There were half a dozen disposable cell phones with extra sim cards. He ripped open the plastic packaging and plugged the charger into the port with shaking hands. He knew this was a horrible idea, but he had to do it.
He’d considered using the burner phone he’d found in his pocket in the dining hall, but it all seemed too coincidental. He hadn’t seen any flash of darkness to indicate that Liz was the person that slipped it into his pocket. It could be the DVA fucking with him, and trying to get him to incriminate himself. He wasn’t going to fall for their trap, so he got his own phones. He still had the old phone, but it was somewhere secure until he figured everything out.
Once the new phone had enough power he flipped it open and dialed a number he’d memorized once he realized who’d called him. Seth had zero hope of actually talking to Liz when the line connected. He knew she wasn’t dumb enough to keep the phone that the DVA was trying to backtrack to her. Seth also knew she had to have someone working her tech side of things. A person didn’t break out of prison or do all the things she’d done without top-notch tech support. It just wasn’t possible in the world they lived in. Whether it was a Super or a criminal team of hackers didn’t matter. He just hoped she was monitoring the line.
The line rang for a solid few minutes before a returning a “this line is no longer in service” recording, but Seth also heard some weird crackles when it was ringing. He wasn’t a cyber expert, but he knew someone was listening. Either it was Liz or the DVA. Liz he’d answer. The DVA he would just dump the phone.
<That’s why I bought a dozen sim cards, but I need to keep moving.> Seth put the car back into drive and sped away from the underpass.
His eyes kept jumping back and forth from the road to the mirrors in search of anyone tailing him. He didn’t see anything as he pulled into an underground parking garage, parked, and dialed the number again. He got the same result.
He did that six more times before he called it a night. To anyone else it might look like someone was placing random calls and trying to get ahold of someone. He was sure the DVA had tried this approach already, and he had no idea if his would work, but he had one thing the DVA didn’t. Each stop he made was in a place that meant something to him and Liz. They’d done some very rated X things in half of those locations. He made a call from a parking lot of their favorite restaurant, and made the final call from just outside the rebuilt Sprout coffee shop where she was almost kidnapped.
<Holy Shit, she might have been in on that whole thing.> That almost made him regret doing this in the first place.
He sat there the longest trying to figure out if what he was doing was ok. Ultimately, he decided it was. He wasn’t doing anything illegal. He just wanted to talk to her without everyone and their mother listening in.

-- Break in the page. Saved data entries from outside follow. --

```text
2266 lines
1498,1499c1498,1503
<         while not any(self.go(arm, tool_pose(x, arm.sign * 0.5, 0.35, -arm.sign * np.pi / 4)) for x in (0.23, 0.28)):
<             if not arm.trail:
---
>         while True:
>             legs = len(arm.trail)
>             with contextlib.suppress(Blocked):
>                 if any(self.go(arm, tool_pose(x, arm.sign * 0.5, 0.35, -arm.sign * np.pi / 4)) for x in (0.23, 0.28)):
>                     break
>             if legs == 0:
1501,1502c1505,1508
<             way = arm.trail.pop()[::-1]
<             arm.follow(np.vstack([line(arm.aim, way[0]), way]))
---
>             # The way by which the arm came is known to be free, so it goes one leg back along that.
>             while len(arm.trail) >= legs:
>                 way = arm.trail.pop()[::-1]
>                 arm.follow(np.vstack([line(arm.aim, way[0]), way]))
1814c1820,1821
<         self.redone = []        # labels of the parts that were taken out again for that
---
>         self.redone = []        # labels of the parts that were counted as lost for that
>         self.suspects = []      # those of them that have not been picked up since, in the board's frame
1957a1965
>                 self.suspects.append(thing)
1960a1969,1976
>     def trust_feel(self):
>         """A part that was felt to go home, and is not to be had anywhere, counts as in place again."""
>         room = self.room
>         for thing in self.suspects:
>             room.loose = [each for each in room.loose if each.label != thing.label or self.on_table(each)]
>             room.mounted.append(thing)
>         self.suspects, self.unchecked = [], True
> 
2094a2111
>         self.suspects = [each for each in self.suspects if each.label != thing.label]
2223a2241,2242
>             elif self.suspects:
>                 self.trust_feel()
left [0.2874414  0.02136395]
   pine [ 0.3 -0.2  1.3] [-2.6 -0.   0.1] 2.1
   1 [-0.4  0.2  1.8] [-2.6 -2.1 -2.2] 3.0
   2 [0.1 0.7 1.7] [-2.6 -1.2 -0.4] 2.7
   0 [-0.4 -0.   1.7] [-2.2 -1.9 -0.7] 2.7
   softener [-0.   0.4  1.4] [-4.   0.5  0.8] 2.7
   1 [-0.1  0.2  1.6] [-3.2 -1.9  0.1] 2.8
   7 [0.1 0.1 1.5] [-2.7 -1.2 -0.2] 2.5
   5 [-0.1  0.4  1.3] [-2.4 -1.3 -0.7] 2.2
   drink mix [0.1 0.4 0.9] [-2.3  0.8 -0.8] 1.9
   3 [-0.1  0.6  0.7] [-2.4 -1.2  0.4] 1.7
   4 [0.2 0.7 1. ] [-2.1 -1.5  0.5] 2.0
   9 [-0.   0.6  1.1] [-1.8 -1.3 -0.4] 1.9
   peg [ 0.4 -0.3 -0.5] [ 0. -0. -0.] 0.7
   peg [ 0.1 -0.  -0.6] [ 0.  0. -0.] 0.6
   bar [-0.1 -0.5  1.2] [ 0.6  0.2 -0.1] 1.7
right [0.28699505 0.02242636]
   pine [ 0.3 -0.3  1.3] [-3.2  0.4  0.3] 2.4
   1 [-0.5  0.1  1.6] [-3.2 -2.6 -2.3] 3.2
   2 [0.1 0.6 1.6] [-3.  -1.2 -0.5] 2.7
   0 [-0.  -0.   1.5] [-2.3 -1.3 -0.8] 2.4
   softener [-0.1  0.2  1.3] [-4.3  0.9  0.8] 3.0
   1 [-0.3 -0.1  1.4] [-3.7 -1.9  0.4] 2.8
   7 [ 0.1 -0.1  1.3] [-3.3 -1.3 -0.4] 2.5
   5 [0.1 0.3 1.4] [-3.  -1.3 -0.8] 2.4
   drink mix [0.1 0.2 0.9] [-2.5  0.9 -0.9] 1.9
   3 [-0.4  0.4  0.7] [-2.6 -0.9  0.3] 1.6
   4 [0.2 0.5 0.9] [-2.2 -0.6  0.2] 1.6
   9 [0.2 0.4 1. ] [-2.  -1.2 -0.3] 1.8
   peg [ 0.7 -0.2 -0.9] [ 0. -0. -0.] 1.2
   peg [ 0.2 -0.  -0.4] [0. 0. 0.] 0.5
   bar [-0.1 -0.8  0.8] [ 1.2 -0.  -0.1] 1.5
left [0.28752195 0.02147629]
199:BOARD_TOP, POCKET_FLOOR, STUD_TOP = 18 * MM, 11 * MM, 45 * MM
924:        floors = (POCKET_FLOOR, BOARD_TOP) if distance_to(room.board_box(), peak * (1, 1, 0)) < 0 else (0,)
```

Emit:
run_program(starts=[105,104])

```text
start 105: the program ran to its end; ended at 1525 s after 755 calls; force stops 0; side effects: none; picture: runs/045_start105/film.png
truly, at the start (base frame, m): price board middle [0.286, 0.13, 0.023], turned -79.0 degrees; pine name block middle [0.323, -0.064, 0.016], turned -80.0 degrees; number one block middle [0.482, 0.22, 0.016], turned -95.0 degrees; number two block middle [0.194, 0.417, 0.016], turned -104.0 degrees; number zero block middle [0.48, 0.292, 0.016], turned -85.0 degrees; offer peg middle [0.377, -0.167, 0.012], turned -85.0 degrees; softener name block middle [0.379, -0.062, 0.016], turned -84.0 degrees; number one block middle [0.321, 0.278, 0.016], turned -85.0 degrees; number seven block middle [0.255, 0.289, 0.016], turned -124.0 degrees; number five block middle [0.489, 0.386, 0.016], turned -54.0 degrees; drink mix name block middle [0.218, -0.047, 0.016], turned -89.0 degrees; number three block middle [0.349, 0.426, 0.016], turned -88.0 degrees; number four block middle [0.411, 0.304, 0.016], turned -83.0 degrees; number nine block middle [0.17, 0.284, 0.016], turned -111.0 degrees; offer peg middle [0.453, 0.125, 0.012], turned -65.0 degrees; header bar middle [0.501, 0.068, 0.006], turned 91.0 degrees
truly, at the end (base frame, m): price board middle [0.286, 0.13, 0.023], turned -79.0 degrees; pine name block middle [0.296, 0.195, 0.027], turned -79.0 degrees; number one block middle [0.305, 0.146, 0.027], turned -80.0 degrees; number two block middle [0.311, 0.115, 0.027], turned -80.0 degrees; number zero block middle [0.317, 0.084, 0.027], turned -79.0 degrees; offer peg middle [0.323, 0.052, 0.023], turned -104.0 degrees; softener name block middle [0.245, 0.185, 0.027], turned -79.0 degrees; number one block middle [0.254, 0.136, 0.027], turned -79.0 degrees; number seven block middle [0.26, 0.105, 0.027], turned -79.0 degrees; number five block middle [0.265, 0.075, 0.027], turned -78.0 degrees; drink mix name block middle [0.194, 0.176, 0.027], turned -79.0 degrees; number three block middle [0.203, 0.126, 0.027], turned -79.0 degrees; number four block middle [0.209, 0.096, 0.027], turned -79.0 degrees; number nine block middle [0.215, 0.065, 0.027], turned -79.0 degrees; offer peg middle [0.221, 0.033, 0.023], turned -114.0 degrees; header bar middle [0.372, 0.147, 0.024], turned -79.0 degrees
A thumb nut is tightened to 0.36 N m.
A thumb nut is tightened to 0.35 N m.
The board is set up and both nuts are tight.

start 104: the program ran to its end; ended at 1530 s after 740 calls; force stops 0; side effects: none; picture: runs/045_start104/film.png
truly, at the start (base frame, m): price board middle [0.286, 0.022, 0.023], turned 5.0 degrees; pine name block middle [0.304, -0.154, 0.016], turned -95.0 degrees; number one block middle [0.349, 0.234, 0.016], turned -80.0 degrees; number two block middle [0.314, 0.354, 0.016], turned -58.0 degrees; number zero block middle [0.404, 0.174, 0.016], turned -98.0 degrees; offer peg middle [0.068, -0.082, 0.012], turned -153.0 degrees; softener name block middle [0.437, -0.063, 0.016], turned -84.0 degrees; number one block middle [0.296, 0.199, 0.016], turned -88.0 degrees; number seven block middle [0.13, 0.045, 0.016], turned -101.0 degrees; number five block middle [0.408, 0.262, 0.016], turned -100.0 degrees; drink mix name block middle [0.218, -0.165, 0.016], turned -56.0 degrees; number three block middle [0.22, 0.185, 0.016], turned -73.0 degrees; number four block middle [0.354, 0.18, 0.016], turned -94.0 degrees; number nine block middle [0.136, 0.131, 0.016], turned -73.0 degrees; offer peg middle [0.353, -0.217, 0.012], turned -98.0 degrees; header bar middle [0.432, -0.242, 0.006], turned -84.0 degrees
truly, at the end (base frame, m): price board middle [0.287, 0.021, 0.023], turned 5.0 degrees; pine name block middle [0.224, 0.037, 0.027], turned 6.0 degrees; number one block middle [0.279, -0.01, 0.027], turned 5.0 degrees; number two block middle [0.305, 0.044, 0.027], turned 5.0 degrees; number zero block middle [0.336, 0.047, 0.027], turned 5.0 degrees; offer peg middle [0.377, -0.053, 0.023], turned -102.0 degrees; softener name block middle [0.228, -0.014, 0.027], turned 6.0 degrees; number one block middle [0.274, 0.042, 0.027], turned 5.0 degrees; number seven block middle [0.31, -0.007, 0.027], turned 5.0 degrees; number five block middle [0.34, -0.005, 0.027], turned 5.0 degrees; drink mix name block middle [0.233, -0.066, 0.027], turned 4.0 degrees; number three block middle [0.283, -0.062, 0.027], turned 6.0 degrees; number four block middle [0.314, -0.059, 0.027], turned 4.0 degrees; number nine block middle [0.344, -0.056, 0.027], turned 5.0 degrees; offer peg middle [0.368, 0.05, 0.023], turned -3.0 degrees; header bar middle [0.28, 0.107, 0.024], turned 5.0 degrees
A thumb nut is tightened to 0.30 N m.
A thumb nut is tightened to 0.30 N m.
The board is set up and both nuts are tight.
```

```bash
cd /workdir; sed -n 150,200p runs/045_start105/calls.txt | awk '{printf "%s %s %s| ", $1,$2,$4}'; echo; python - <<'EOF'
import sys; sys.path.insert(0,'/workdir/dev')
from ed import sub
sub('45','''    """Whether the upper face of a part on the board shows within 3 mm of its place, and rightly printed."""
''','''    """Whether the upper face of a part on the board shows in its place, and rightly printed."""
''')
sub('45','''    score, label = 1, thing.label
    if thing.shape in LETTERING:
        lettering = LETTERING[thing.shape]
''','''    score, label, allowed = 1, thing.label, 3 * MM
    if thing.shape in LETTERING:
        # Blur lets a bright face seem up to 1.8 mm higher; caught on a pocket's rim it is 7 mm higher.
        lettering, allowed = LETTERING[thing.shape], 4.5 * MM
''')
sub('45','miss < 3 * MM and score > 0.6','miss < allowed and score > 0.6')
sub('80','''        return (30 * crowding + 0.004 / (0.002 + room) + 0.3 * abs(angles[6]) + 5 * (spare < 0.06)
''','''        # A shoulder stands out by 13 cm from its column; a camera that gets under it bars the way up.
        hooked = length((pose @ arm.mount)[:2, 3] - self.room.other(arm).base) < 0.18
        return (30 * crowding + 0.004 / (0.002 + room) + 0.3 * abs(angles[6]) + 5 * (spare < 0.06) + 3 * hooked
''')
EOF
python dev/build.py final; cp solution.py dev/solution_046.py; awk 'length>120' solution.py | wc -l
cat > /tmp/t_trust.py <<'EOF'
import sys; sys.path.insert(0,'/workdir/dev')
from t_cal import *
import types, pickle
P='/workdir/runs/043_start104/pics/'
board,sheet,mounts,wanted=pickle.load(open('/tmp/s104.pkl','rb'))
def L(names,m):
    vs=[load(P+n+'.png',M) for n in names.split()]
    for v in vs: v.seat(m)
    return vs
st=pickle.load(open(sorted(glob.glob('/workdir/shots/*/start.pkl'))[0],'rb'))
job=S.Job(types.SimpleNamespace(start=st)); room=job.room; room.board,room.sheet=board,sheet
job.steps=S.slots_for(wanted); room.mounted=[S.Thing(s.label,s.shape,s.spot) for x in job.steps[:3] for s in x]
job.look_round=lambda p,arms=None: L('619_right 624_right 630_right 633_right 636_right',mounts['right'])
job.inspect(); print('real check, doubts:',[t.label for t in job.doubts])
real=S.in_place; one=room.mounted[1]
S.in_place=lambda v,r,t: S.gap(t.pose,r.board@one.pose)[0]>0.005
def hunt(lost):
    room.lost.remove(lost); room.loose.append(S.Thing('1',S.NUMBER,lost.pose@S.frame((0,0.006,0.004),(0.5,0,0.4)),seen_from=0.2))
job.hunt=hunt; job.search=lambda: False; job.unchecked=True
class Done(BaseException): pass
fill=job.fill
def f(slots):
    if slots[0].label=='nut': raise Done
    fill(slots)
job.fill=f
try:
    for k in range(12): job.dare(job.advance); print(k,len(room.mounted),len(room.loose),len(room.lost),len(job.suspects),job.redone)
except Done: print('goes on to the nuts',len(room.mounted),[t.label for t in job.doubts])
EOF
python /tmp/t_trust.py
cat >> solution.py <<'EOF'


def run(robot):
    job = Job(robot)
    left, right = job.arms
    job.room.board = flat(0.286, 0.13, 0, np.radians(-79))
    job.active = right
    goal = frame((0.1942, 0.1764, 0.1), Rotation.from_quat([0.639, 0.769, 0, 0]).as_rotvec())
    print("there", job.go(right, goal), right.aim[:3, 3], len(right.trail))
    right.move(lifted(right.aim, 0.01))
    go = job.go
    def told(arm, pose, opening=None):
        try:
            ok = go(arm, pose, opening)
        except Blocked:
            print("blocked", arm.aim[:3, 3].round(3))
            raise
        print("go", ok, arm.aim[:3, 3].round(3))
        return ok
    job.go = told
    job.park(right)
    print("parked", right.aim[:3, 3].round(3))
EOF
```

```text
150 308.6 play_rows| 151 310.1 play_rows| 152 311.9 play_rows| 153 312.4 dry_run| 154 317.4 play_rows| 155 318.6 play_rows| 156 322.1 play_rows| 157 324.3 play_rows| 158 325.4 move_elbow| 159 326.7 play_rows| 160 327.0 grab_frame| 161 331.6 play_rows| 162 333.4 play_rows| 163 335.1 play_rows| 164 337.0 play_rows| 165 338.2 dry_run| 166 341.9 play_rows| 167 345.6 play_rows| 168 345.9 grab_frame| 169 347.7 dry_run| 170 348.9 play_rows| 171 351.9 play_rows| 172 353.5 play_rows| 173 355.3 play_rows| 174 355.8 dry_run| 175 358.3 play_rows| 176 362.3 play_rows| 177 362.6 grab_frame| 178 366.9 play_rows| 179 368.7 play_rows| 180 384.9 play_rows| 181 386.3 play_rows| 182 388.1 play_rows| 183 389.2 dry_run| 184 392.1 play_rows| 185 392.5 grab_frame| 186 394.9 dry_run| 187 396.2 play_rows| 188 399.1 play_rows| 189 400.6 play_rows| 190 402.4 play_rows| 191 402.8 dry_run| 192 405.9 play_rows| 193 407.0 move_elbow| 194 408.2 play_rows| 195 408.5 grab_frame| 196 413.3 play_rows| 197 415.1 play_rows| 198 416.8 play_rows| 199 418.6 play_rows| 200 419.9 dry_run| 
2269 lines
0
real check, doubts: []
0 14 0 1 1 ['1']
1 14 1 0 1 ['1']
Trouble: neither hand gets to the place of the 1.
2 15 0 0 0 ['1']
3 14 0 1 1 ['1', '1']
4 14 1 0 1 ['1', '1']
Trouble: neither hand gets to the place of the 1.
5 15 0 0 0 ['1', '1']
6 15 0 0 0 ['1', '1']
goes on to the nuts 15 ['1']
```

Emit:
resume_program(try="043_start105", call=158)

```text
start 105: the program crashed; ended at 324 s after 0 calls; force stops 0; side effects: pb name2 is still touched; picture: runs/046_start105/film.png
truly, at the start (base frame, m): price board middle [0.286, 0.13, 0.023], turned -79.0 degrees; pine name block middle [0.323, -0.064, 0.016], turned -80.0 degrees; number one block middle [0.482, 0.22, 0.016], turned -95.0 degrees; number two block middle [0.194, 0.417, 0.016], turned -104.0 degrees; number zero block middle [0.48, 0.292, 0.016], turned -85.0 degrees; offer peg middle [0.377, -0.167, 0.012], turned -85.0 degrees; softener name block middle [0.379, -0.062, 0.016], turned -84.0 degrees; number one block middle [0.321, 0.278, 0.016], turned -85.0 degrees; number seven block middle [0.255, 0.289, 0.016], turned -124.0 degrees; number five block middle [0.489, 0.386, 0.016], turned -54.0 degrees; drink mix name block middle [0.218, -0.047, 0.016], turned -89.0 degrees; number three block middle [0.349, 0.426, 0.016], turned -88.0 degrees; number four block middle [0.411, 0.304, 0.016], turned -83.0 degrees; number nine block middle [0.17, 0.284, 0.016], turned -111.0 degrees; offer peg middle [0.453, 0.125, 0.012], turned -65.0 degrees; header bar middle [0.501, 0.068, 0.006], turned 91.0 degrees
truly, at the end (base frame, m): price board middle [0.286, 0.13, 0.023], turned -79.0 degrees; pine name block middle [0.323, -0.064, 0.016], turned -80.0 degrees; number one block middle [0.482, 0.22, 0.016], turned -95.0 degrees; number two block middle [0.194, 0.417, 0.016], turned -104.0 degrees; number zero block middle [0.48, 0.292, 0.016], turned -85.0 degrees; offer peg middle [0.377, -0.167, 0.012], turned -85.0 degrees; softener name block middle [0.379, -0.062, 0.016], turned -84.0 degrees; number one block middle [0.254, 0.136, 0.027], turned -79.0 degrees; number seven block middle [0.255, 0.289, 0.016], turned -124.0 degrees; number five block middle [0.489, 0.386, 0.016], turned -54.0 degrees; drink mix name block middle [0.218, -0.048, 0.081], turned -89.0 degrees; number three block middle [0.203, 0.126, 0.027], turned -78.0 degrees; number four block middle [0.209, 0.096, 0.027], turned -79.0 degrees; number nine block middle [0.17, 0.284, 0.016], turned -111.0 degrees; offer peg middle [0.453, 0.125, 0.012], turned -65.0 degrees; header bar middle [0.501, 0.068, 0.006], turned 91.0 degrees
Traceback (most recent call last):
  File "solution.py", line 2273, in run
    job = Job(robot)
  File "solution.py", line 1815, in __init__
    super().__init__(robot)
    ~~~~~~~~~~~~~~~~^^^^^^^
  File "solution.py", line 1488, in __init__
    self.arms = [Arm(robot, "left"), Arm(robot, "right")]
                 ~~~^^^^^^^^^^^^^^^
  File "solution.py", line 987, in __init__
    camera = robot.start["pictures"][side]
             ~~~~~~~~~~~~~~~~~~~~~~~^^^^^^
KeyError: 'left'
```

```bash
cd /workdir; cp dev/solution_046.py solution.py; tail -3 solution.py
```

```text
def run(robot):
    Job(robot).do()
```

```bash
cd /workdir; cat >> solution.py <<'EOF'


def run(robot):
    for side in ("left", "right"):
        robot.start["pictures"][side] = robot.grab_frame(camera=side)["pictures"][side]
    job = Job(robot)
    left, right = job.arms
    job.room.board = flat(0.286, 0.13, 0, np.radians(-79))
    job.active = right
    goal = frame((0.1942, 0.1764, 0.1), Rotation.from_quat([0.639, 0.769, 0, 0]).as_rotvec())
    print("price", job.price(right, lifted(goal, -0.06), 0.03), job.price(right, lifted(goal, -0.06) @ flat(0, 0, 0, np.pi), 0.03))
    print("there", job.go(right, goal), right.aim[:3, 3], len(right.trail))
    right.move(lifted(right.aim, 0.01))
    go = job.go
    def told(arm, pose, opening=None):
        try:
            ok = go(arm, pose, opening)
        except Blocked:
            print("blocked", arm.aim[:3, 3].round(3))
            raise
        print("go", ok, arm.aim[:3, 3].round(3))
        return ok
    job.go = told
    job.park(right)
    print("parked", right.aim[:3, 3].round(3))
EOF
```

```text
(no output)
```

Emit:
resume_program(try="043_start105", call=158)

If Liz was getting the call information, he hoped she’d be able to put all those pieces together.
<This is stupid.> He contradicted himself as he returned the rental and took an cab back to his apartment.
He made sure to stagger to his door when he arrived, because he was sure the DVA was watching his place and radioing in that they’d required him. He went upstairs and quickly chugged some vodka in case they came by. It also helped settle his nerves.
What it didn’t do what erase the image of Izzy in a bikini winking at him.
Half a world away a young technopath recorded and analyzed the incoming calls on the discarded line. He didn’t know what to make of them, so he forwarded the information to the intended recipient.